Air-filtration systems, such as this one concealed in the ceiling of a dining room by Elicyon designs, can minimize the threat of viruses, while also ridding the air of pollution, and are set to become standard in a “future-proofed” home.

Ian Silverstein, a home technology adviser based in the United Kingdom, is following a similar path with the new home he plans to build. While he installed £75,000 ($96,900) worth of smart technology into his existing home several years ago, he plans to incorporate health-focused capabilities, such as temperature-taking thermal sensors, right from the planning stages of this build.

In the meantime, he has bought the portable, inexpensive personal home sanitizer unit he says should be in every home. “I drop my phone and keys into it as soon as I walk in, and it uses UV light to remove 99.9 percent of all microbes.” He also notes that the unit has the added benefit of bringing sounder sleep to those who leave their phones in them overnight, keeping disruptive blue light at bay. However, he’s less keen on bringing home tech into the bathroom: “I see it as such a private space.”

Image: ASTI Mobile Robotics

While smaller UV-disinfecting devices are available for everyday items, the ZenZoe robot can autonomously treat an entire room within 15 minutes using UV light that kills 99.9 percent of bacteria.

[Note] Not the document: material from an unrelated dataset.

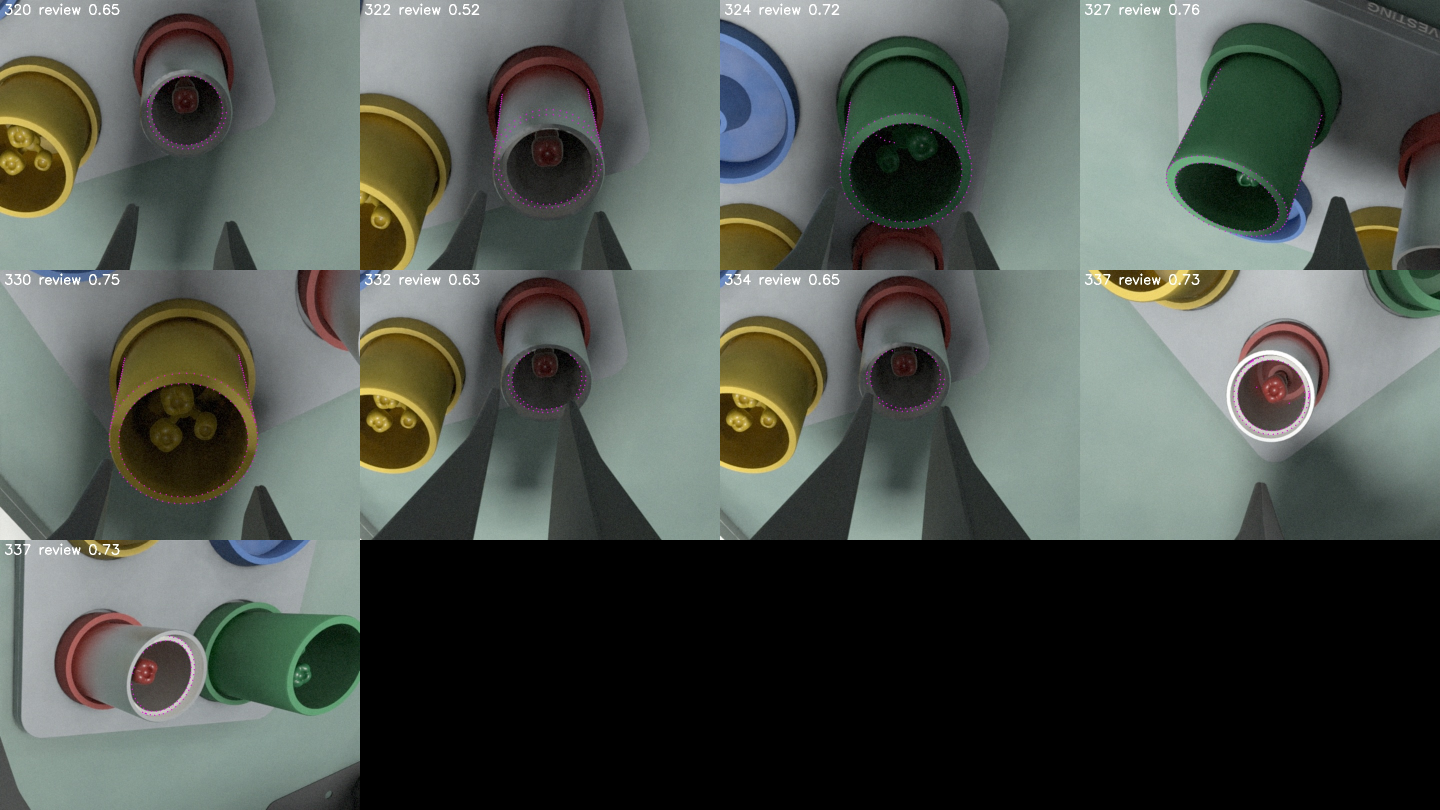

Which begs the question: going contactless in the home and adding disinfecting technologies seems like a no-brainer, but do we really want toilets and mirrors with analytic capabilities that they can share with our physicians?

Shrier believes a pandemic, which might be followed by others in the future, has made a digital doctor in the house an attractive, rather than intrusive, proposition: “As we spend more time at home than ever before, we’ll see increasing interest in sensors and sterilization devices.

“We’ll also see the introduction of intelligent tools that are aware of our medical profiles and needs, and are able to monitor our health continually. And, as with all innovations, we will see them first at the luxury end of the market.”